CoinList Settles Sanctions Allegations Linked to Russia for $1.2 Million
In Brief
The CoinList platform will be disbursing $1.2 million to settle claims made by the U.S. Office of Foreign Assets Control (OFAC) concerning access allowed for users from Crimea.

CoinList exchange The exchange has consented to these payments in response to allegations from the U.S. Office of Foreign Assets Control (OFAC). OFAC OFAC claims that CoinList allowed individuals from Crimea to gain access to its services.
The settlement addresses accusations that the exchange failed to sufficiently vet users from outside embargoed regions who used Crimean addresses during account setup.
OFAC noted that CoinList opened 89 accounts for clients who listed their location predominantly as 'unknown' but provided addresses linked to Crimea. The agency identified weaknesses in CoinList's user verification processes, which did not flag 'Crimea' or city names from the region during user registration. Russia These sanctions were imposed following Russia's 2014 annexation of Crimea, a move that remains contested internationally, with most nations viewing the territory as part of Ukraine. This occupation led to a series of sanctions against Russia, impacting numerous companies interacting with the region.
The Background of Crimea Sanctions
OFAC clarified that the $1.2 million fine was significantly less than the maximum penalty of about $327 million, attributing this leniency to CoinList's solid track record of compliance, cooperation during the investigation, and the relatively modest nature of the transactions when assessed against the exchange's total trading volume.
This situation highlights OFAC's insistence on the need for companies in the virtual currency space and other emerging sectors to adopt comprehensive risk-based compliance concerning sanctions, especially when catering to a global market.
CoinList’s Present Scenario
CoinList has interpreted this episode as a chance for growth, pledging to boost its compliance frameworks. The exchange disclosed plans to invest $300,000 into improving compliance protocols, a move considered substantial for a crypto platform in their position.
This exchange operates on a smaller scale, dealing approximately $400,000 daily, primarily focusing on Tether and Solana trading pairs. This is in stark contrast to industry giants like Binance, which boasts daily trading volumes reaching into the billions.
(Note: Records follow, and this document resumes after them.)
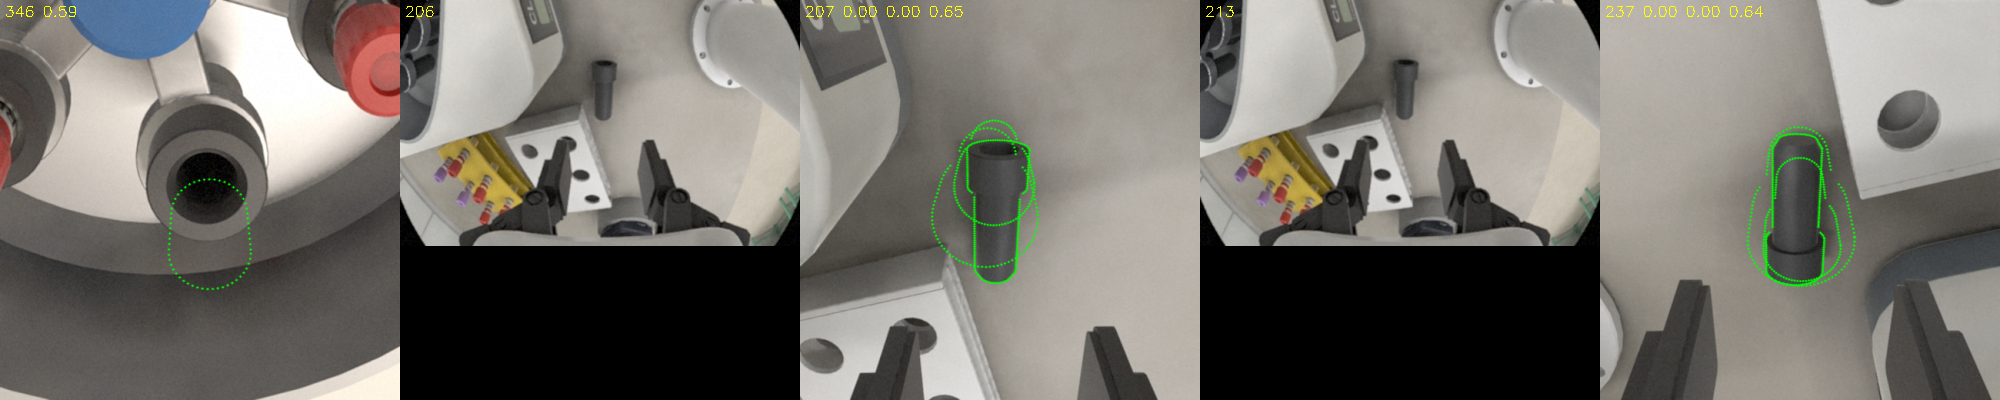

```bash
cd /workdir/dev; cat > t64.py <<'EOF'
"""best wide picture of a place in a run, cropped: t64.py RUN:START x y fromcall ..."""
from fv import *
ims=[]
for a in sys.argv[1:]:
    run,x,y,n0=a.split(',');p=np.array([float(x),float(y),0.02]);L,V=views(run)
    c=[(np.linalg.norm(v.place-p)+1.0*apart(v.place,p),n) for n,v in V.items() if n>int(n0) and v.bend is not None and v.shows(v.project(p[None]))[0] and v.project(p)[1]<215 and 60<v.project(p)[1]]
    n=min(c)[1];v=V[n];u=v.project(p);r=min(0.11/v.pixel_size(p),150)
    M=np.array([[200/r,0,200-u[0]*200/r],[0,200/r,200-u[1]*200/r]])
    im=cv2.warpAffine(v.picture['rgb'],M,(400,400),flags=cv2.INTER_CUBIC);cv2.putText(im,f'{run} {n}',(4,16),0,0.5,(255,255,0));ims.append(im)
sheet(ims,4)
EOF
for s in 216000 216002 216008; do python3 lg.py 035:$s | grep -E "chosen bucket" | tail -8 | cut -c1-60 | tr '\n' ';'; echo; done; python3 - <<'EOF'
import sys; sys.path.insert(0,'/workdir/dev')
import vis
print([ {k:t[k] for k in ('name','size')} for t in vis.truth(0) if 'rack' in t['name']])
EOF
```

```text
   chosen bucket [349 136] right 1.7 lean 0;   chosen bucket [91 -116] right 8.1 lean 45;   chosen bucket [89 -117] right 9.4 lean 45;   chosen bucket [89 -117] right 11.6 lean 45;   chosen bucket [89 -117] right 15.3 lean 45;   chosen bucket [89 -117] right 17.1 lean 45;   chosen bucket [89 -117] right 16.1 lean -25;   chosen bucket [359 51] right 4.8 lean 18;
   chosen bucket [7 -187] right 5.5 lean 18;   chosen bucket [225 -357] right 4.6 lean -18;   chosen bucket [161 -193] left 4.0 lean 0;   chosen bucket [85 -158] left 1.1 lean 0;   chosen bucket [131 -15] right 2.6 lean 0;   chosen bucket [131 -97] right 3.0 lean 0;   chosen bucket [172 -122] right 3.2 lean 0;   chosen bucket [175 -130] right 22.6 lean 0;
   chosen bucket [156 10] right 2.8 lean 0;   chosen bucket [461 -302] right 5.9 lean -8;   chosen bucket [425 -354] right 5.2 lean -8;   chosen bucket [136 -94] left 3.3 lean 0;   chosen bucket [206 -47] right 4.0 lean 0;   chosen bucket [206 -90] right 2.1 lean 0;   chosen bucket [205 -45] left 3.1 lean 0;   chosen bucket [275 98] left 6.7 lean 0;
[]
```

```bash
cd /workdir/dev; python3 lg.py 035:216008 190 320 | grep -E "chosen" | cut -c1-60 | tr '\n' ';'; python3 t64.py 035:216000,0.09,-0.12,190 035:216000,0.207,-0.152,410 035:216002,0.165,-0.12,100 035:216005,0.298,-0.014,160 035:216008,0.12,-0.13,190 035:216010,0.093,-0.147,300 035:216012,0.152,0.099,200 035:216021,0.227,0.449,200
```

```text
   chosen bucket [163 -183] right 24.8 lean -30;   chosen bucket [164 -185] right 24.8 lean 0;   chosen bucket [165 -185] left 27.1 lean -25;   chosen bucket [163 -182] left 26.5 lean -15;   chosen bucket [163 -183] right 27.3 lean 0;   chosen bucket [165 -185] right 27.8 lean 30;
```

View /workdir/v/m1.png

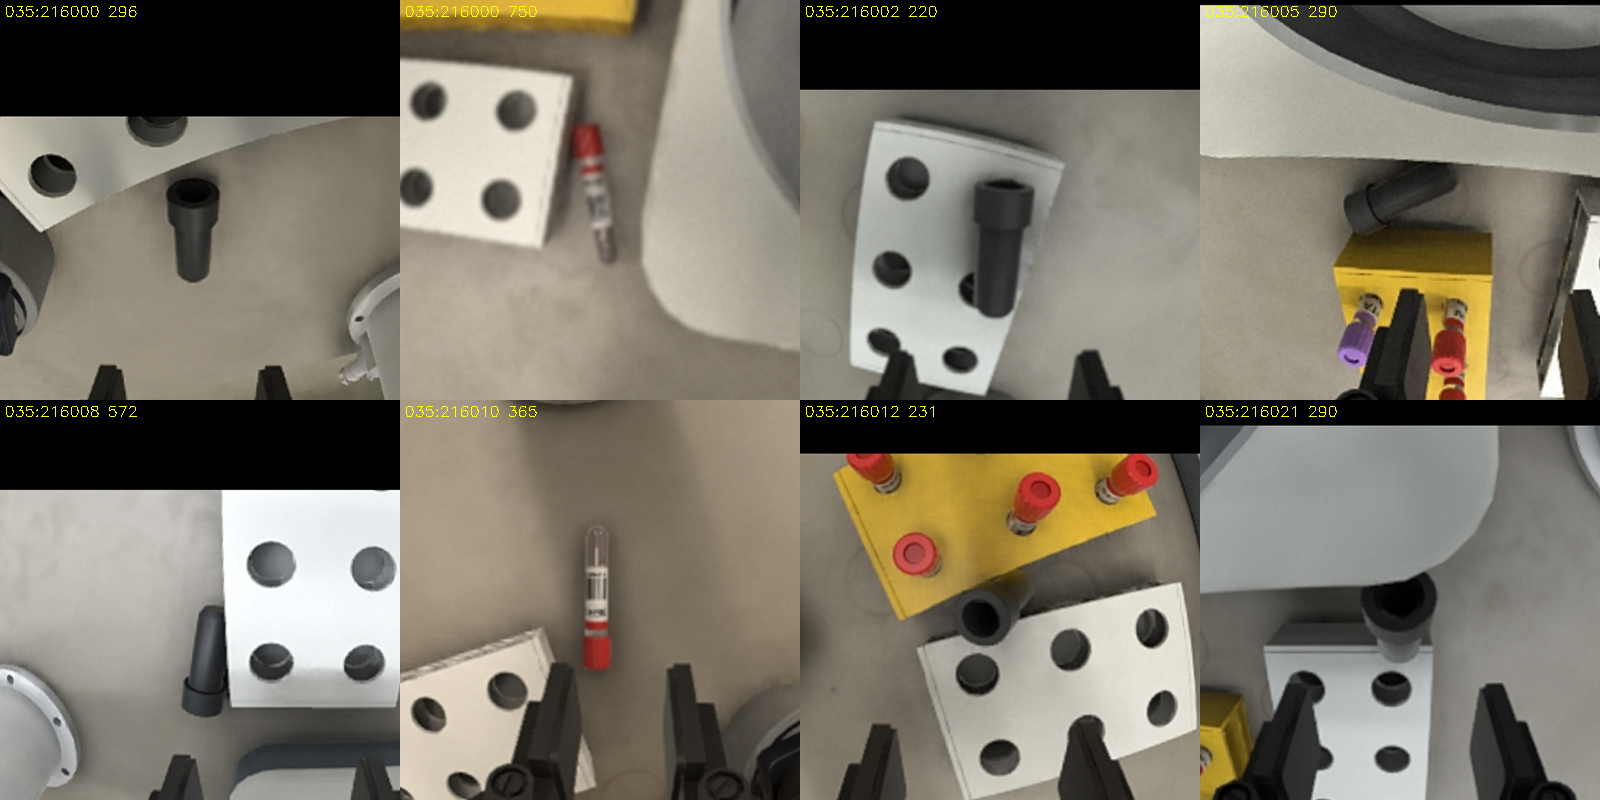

CoinList, as per CoinGecko data It’s crucial to understand that information presented on this page is not meant to serve as, nor should it be interpreted as, legal, tax, investment, financial advice, or any other type of guidance. Always consider investing only what you can afford to lose, and seek independent financial advice if you have reservations. For more detailed information, we recommend consulting the terms and conditions as well as the help and support sections provided by the issuer or advertiser. MetaversePost strives for accurate, impartial reporting, but please note that market conditions may vary unexpectedly.
Disclaimer
In line with the Trust Project guidelines Nik is a seasoned analyst and writer at Metaverse Post, focusing on providing innovative insights into the rapidly evolving tech landscape, with a strong emphasis on AI, machine learning (ML), extended reality (XR), virtual reality (VR), on-chain analysis, and blockchain development. His articles aim to engage and inform a diverse readership, empowering them to keep pace with technological advancements. Armed with a Master's degree in Economics and Management, Nik possesses a deep understanding of the intricacies within the business ecosystem and how they relate to emerging technologies.